October 16, 2022 - #4857 Music & the Spoken Word
The Music & the Spoken Word broadcast airs live via TV, radio, and internet stream on Sunday at 9:30 a.m. mountain time. For information on other airtimes, visit “Airing Schedules” at musicandthespokenword.org.
Music
Conductor: Mack Wilberg
Organist: Andrew Unsworth
Announcer: Lloyd Newell
“When in Our Music God Is Glorified”
Music: Traditional English melody
Lyrics: Fred Pratt Green
Arrangement: Emily Crocker
“For the Beauty of the Earth”1
Music: John Rutter
Lyrics: Folliott S. Pierpoint
Menuet gothique, from Suite gothique (organ solo)
Music: Léon Boëllmann
“I Sing the Mighty Power of God”1
Music: English melody
Lyrics: Isaac Watts
Arrangement: Mack Wilberg
“What a Wonderful World”
Music and Lyrics: George David Weiss and Bob Thiele
Arrangement: Mack Wilberg
“Morning Has Broken”1
Music: Gaelic melody
Lyrics: Eleanor Farjeon
Arrangement: Mack Wilberg
“Let Us All Press On”2
Music and Lyrics: Evan Stephens
Arrangement: Richard Elliott
- From the album Consider the Lilies.
- From the album Let Us All Press On.
The Spoken Word
“Patches of Godlight”
(Recorded with Lloyd Newell at The Kilns, outside Oxford, England)
The Kilns
I’m standing in front of a home called “The Kilns,” located in Headington just outside of Oxford, England. The home got its name from the fact that it was built on a brickworks site long ago. It’s a lovely house surrounded by beautiful gardens, but it would be unremarkable except for the fact that the beloved writer and Oxford University professor C. S. Lewis lived here for more than 30 years until his death in 1963. He wrote his most notable books here, including The Chronicles of Narnia, The Screwtape Letters, and Mere Christianity to name a few.
This charming spot recalls these words Lewis wrote: “Any patch of sunlight in a wood will show you something about the sun which you could never get from reading books on astronomy.
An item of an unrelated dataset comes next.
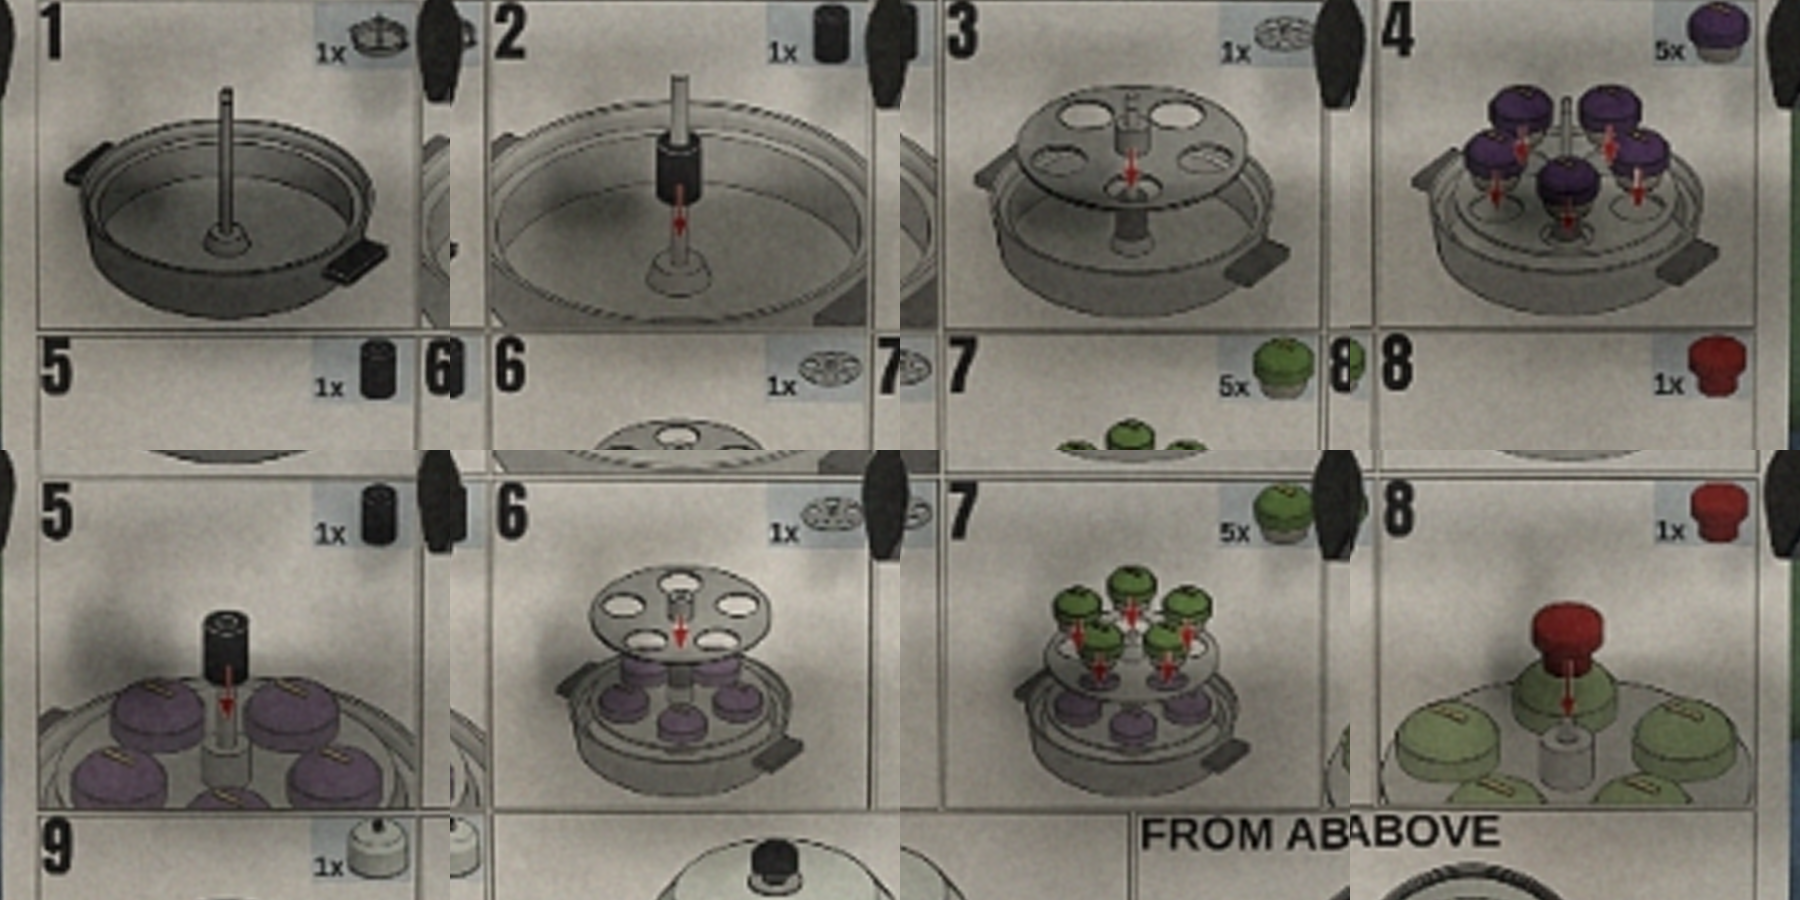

These pure and spontaneous pleasures are ‘patches of Godlight’ in the woods of our experience.”1
As Lewis well knew, you can’t always predict when a patch of sunlight or a patch of “Godlight” will shine into your life. But you can put yourself in a position to receive that light, because God, like the sun, is always there, whether or not we recognize Him.
Lewis himself, for example, was an atheist in his early teens and through his 20s. But then his faith in Christianity was rekindled with the help of his close friend and fellow professor J. R. R. Tolkien. Lewis called himself a “most reluctant convert to faith,”2 but once converted—once that patch of Godlight arrived—he believed with his whole heart, mind, and soul.
C. S. Lewis spent the rest of his days teaching about God and His love. “The great thing to remember,” he explained, “is that, though our feelings come and go, [God’s] love for us does not.”3
Holy Trinity Church
A memorial to C. S. Lewis sits in Poets’ Corner at Westminster Abbey in London, placed there on the 50th anniversary of Lewis’s death. His actual gravesite is just a few miles from The Kilns, here in the peaceful surroundings of Holy Trinity Church. Inside the church are reminders of his life, including a plaque on the pew where he sat. But perhaps the most touching monument to C. S. Lewis’s life and faith is the “Narnia window,” a fitting reminder to do what he did: seek for and find light—patches of Godlight.
- C. S. Lewis, Letters to Malcolm: Chiefly on Prayer, (1963), 91.
- In David C. Downing, “C. S. Lewis as Atheist Turned Apostle,” C. S. Lewis (blog), May 2, 2012, cslewis.com.
- C. S. Lewis, Mere Christianity, rev. ed. (1952), 102–3.